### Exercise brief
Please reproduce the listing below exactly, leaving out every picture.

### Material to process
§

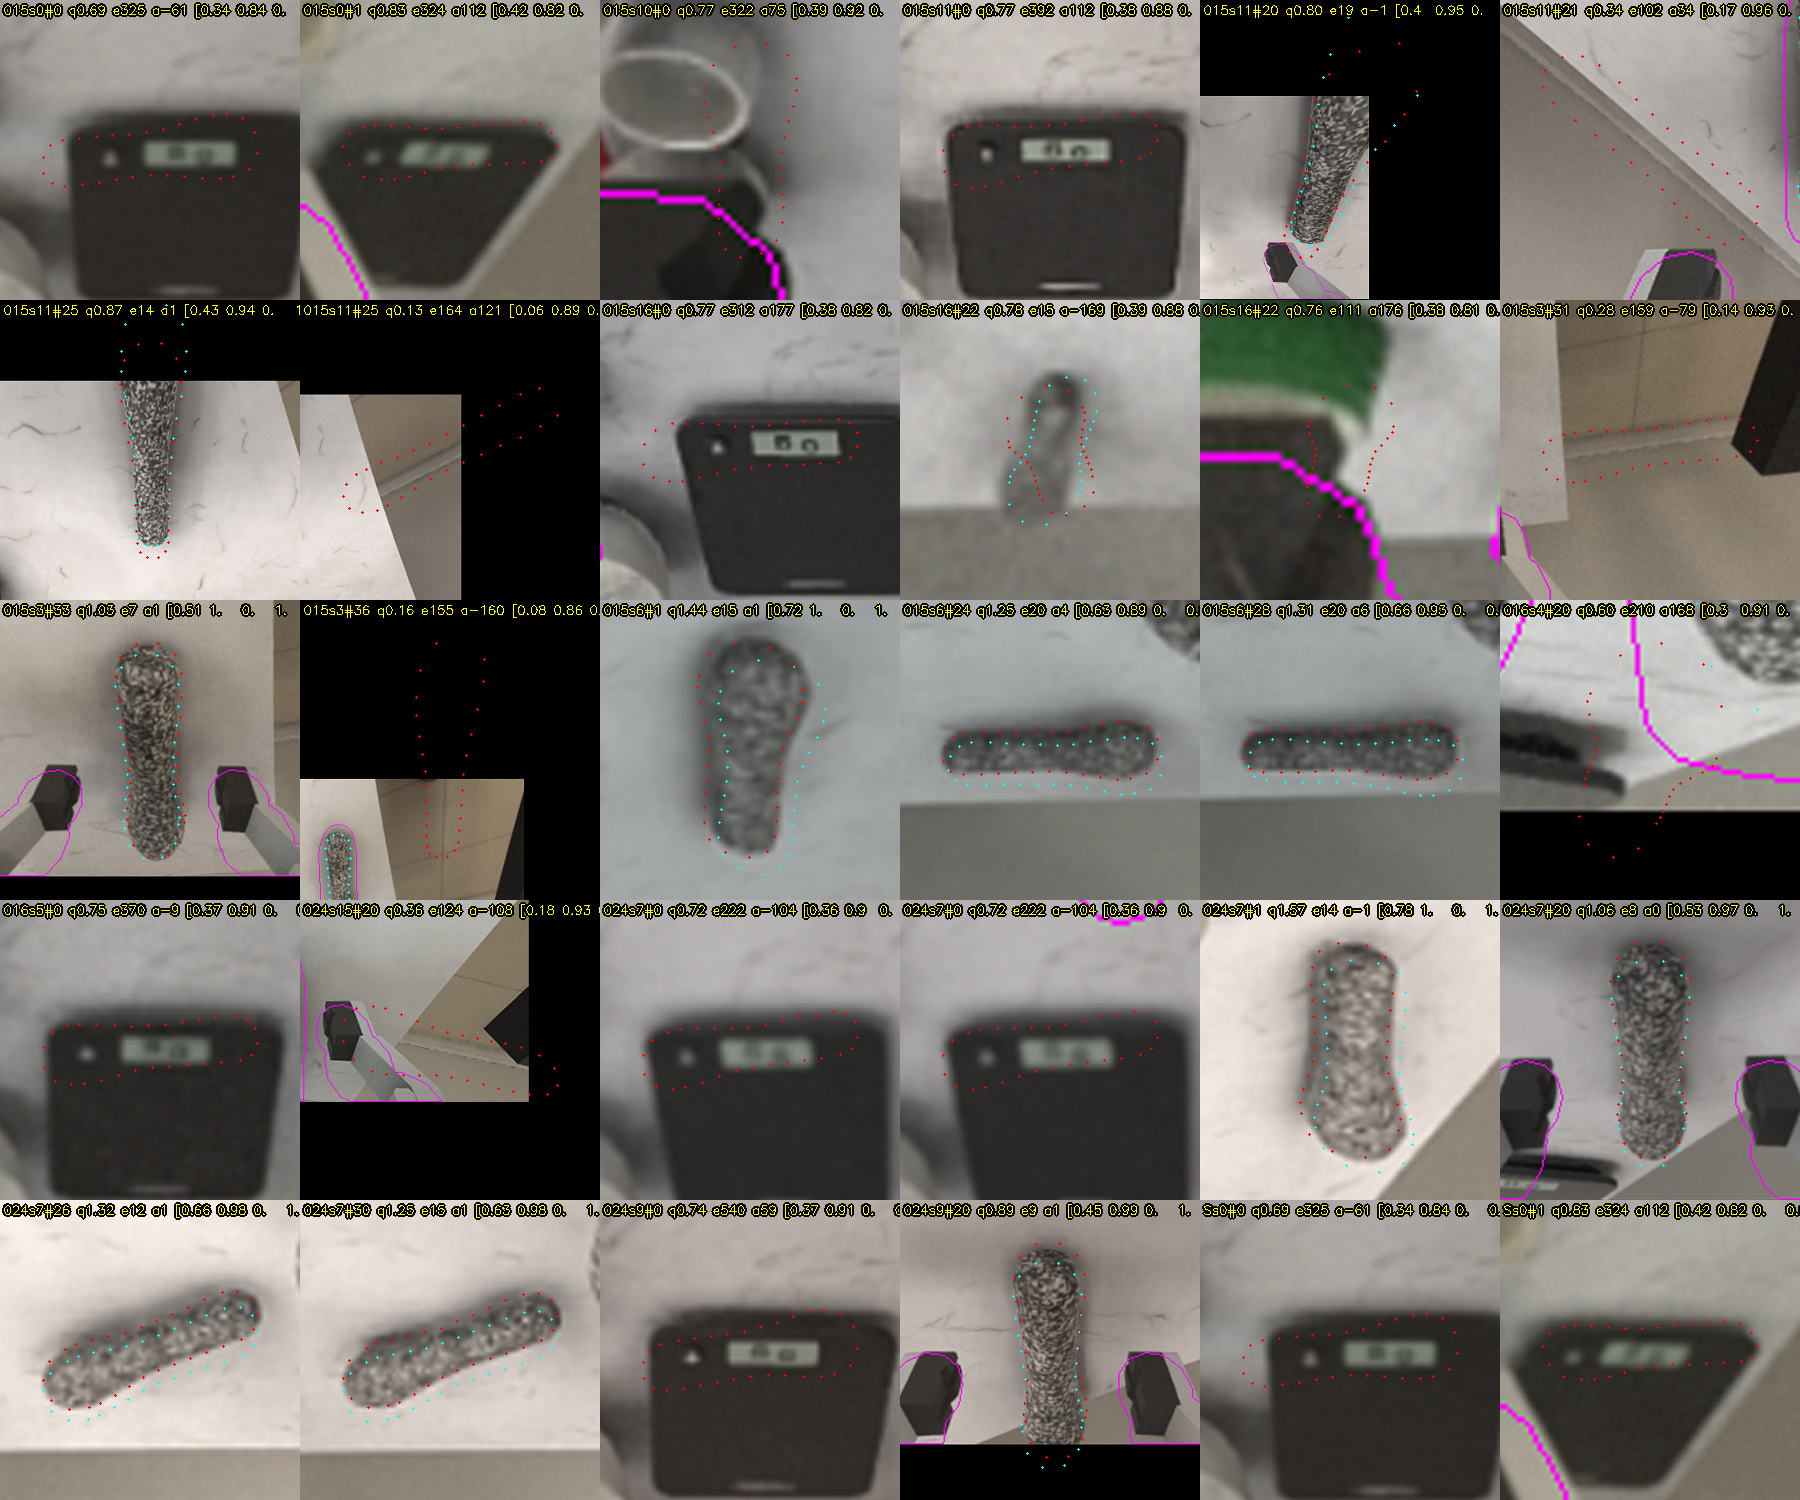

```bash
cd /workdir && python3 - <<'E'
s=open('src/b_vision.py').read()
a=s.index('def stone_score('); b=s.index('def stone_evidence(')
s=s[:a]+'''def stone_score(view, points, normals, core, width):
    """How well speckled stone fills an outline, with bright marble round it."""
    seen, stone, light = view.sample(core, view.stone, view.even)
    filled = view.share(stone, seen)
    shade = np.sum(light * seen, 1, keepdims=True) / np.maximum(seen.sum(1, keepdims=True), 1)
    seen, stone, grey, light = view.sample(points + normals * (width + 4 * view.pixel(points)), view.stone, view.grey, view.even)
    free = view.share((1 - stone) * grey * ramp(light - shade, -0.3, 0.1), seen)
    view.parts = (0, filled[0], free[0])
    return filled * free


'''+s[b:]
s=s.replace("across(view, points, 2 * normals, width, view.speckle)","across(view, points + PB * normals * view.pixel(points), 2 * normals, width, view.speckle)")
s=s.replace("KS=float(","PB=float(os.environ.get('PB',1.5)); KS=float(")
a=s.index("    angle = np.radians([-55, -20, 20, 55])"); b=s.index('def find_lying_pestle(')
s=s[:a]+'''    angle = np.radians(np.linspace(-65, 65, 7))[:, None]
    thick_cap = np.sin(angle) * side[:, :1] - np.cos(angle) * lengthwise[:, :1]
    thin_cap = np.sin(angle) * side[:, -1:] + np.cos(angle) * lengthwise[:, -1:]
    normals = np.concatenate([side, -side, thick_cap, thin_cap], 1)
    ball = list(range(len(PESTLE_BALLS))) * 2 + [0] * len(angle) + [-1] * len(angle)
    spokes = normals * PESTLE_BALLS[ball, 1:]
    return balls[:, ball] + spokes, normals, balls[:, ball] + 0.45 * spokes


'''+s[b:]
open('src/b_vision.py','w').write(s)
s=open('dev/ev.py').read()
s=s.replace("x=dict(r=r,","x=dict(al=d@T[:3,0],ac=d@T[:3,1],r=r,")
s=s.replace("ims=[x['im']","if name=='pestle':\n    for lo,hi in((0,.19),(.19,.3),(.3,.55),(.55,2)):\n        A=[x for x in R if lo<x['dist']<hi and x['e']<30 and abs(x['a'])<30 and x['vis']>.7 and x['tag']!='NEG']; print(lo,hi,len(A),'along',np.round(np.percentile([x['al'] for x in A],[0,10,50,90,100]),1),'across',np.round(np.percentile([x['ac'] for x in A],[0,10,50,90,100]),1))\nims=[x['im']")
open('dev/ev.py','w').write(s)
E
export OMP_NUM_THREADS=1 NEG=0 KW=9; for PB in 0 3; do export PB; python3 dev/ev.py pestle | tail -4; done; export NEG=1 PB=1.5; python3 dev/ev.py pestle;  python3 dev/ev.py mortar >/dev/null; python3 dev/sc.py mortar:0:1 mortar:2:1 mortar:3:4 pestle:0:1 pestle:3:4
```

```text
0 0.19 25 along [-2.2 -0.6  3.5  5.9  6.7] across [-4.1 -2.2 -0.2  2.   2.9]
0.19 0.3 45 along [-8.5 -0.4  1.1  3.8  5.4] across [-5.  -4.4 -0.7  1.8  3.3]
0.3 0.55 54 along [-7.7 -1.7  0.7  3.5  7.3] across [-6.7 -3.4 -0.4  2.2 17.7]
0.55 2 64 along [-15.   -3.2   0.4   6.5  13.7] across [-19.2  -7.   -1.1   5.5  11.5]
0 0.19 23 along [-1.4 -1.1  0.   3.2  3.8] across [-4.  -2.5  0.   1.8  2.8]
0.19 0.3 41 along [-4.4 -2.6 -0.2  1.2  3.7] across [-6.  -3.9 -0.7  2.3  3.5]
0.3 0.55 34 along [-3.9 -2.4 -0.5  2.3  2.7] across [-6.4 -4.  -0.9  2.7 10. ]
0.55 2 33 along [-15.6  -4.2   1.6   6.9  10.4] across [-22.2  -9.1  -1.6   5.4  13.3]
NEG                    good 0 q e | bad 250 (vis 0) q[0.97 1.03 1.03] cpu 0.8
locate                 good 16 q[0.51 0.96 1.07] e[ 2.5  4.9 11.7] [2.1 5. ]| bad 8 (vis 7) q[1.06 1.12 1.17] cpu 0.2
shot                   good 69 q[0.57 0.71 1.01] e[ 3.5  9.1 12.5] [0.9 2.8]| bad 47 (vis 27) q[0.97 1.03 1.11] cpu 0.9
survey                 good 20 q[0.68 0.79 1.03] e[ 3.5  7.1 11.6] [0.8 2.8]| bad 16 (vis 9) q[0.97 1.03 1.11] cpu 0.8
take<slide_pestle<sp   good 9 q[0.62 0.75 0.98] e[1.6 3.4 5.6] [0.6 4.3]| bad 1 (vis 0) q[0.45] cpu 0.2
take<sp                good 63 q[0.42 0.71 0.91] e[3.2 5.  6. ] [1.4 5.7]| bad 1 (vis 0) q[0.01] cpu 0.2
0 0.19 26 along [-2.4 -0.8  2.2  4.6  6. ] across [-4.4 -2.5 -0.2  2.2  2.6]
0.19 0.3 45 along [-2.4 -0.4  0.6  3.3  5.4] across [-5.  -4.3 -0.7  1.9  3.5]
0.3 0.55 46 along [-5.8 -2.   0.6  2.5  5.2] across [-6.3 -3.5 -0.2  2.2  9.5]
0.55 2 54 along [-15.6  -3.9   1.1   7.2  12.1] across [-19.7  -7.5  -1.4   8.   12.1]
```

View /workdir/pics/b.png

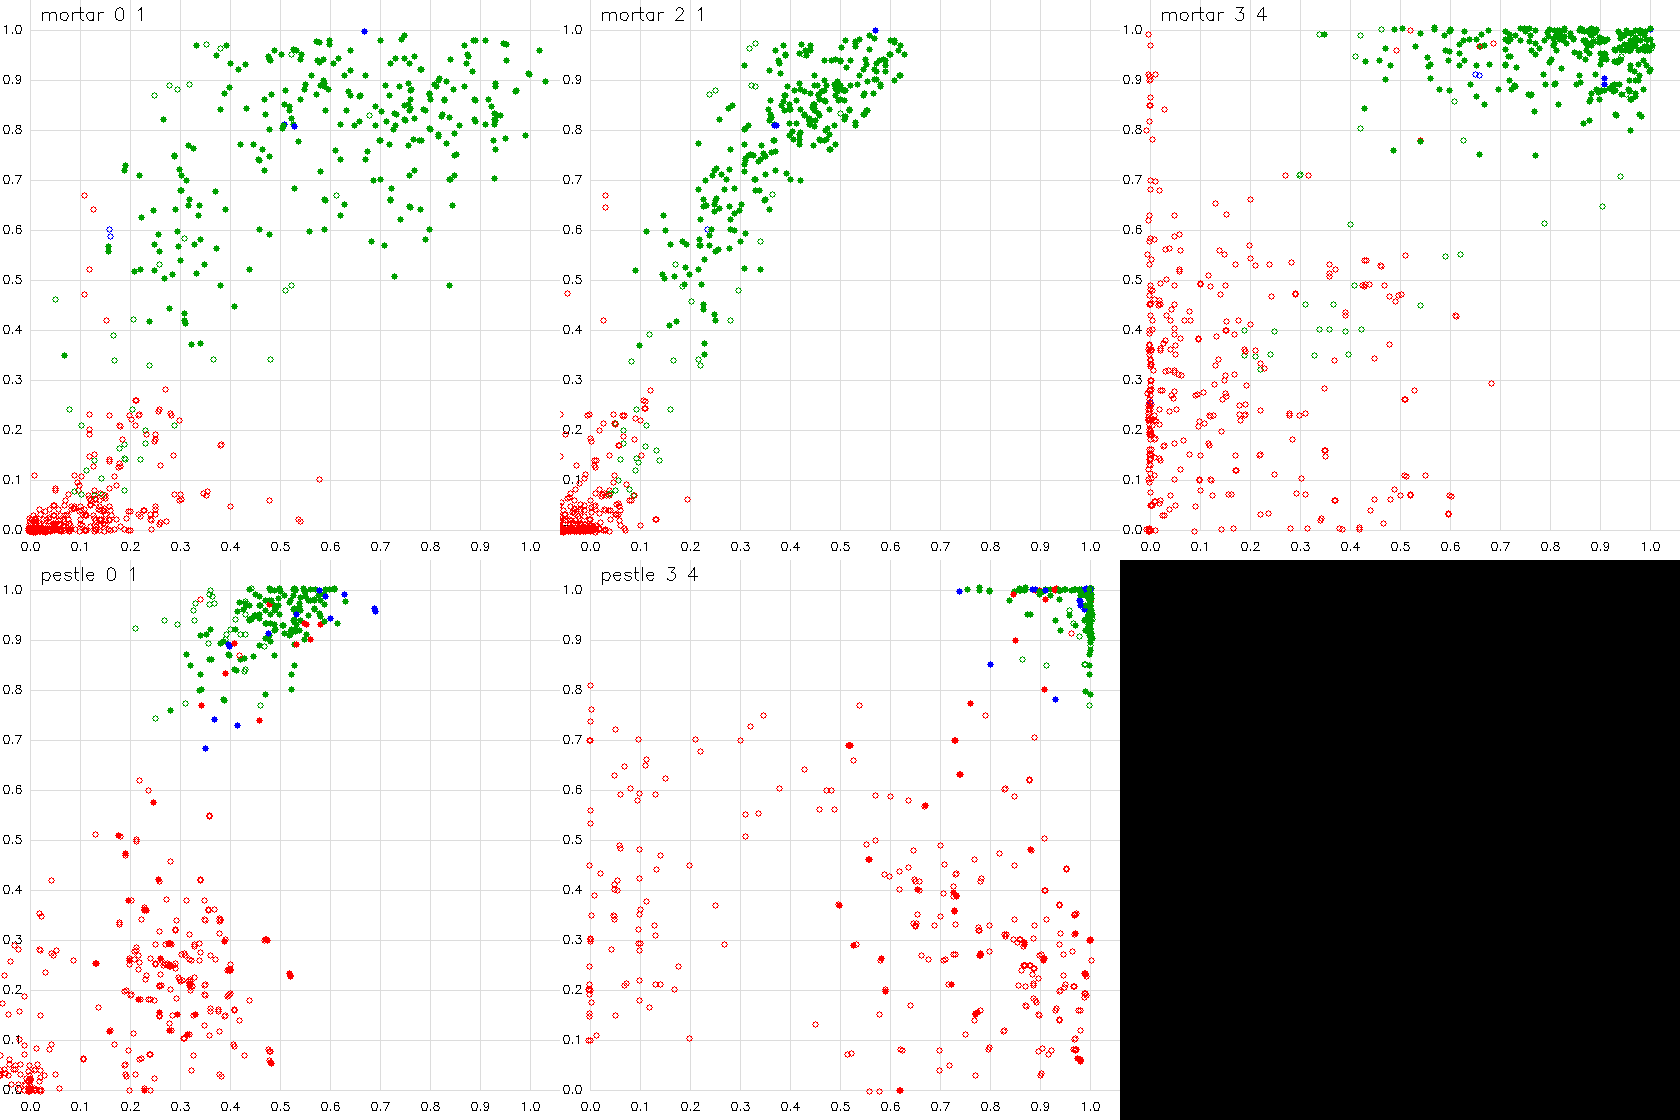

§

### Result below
```bash
cd /workdir && python3 - <<'E'
s=open('src/b_vision.py').read()
a=s.index('def stone_score('); b=s.index('def stone_evidence(')
s=s[:a]+'''def stone_score(view, points, normals, core, width):
    """How well speckled stone fills an outline, with bright marble round it."""
    seen, stone, light = view.sample(core, view.stone, view.even)
    filled = view.share(stone, seen)
    shade = np.sum(light * seen, 1, keepdims=True) / np.maximum(seen.sum(1, keepdims=True), 1)
    seen, stone, grey, light = view.sample(points + normals * (width + 4 * view.pixel(points)), view.stone, view.grey, view.even)
    free = view.share((1 - stone) * grey * ramp(light - shade, -0.3, 0.1), seen)
    view.parts = (0, filled[0], free[0])
    return filled * free


'''+s[b:]
s=s.replace("across(view, points, 2 * normals, width, view.speckle)","across(view, points + PB * normals * view.pixel(points), 2 * normals, width, view.speckle)")
s=s.replace("KS=float(","PB=float(os.environ.get('PB',1.5)); KS=float(")
a=s.index("    angle = np.radians([-55, -20, 20, 55])"); b=s.index('def find_lying_pestle(')
s=s[:a]+'''    angle = np.radians(np.linspace(-65, 65, 7))[:, None]
    thick_cap = np.sin(angle) * side[:, :1] - np.cos(angle) * lengthwise[:, :1]
    thin_cap = np.sin(angle) * side[:, -1:] + np.cos(angle) * lengthwise[:, -1:]
    normals = np.concatenate([side, -side, thick_cap, thin_cap], 1)
    ball = list(range(len(PESTLE_BALLS))) * 2 + [0] * len(angle) + [-1] * len(angle)
    spokes = normals * PESTLE_BALLS[ball, 1:]
    return balls[:, ball] + spokes, normals, balls[:, ball] + 0.45 * spokes


'''+s[b:]
open('src/b_vision.py','w').write(s)
s=open('dev/ev.py').read()
s=s.replace("x=dict(r=r,","x=dict(al=d@T[:3,0],ac=d@T[:3,1],r=r,")
s=s.replace("ims=[x['im']","if name=='pestle':\n    for lo,hi in((0,.19),(.19,.3),(.3,.55),(.55,2)):\n        A=[x for x in R if lo<x['dist']<hi and x['e']<30 and abs(x['a'])<30 and x['vis']>.7 and x['tag']!='NEG']; print(lo,hi,len(A),'along',np.round(np.percentile([x['al'] for x in A],[0,10,50,90,100]),1),'across',np.round(np.percentile([x['ac'] for x in A],[0,10,50,90,100]),1))\nims=[x['im']")
open('dev/ev.py','w').write(s)
E
export OMP_NUM_THREADS=1 NEG=0 KW=9; for PB in 0 3; do export PB; python3 dev/ev.py pestle | tail -4; done; export NEG=1 PB=1.5; python3 dev/ev.py pestle;  python3 dev/ev.py mortar >/dev/null; python3 dev/sc.py mortar:0:1 mortar:2:1 mortar:3:4 pestle:0:1 pestle:3:4
```

```text
0 0.19 25 along [-2.2 -0.6  3.5  5.9  6.7] across [-4.1 -2.2 -0.2  2.   2.9]
0.19 0.3 45 along [-8.5 -0.4  1.1  3.8  5.4] across [-5.  -4.4 -0.7  1.8  3.3]
0.3 0.55 54 along [-7.7 -1.7  0.7  3.5  7.3] across [-6.7 -3.4 -0.4  2.2 17.7]
0.55 2 64 along [-15.   -3.2   0.4   6.5  13.7] across [-19.2  -7.   -1.1   5.5  11.5]
0 0.19 23 along [-1.4 -1.1  0.   3.2  3.8] across [-4.  -2.5  0.   1.8  2.8]
0.19 0.3 41 along [-4.4 -2.6 -0.2  1.2  3.7] across [-6.  -3.9 -0.7  2.3  3.5]
0.3 0.55 34 along [-3.9 -2.4 -0.5  2.3  2.7] across [-6.4 -4.  -0.9  2.7 10. ]
0.55 2 33 along [-15.6  -4.2   1.6   6.9  10.4] across [-22.2  -9.1  -1.6   5.4  13.3]
NEG                    good 0 q e | bad 250 (vis 0) q[0.97 1.03 1.03] cpu 0.8
locate                 good 16 q[0.51 0.96 1.07] e[ 2.5  4.9 11.7] [2.1 5. ]| bad 8 (vis 7) q[1.06 1.12 1.17] cpu 0.2
shot                   good 69 q[0.57 0.71 1.01] e[ 3.5  9.1 12.5] [0.9 2.8]| bad 47 (vis 27) q[0.97 1.03 1.11] cpu 0.9
survey                 good 20 q[0.68 0.79 1.03] e[ 3.5  7.1 11.6] [0.8 2.8]| bad 16 (vis 9) q[0.97 1.03 1.11] cpu 0.8
take<slide_pestle<sp   good 9 q[0.62 0.75 0.98] e[1.6 3.4 5.6] [0.6 4.3]| bad 1 (vis 0) q[0.45] cpu 0.2
take<sp                good 63 q[0.42 0.71 0.91] e[3.2 5.  6. ] [1.4 5.7]| bad 1 (vis 0) q[0.01] cpu 0.2
0 0.19 26 along [-2.4 -0.8  2.2  4.6  6. ] across [-4.4 -2.5 -0.2  2.2  2.6]
0.19 0.3 45 along [-2.4 -0.4  0.6  3.3  5.4] across [-5.  -4.3 -0.7  1.9  3.5]
0.3 0.55 46 along [-5.8 -2.   0.6  2.5  5.2] across [-6.3 -3.5 -0.2  2.2  9.5]
0.55 2 54 along [-15.6  -3.9   1.1   7.2  12.1] across [-19.7  -7.5  -1.4   8.   12.1]
```

View /workdir/pics/b.png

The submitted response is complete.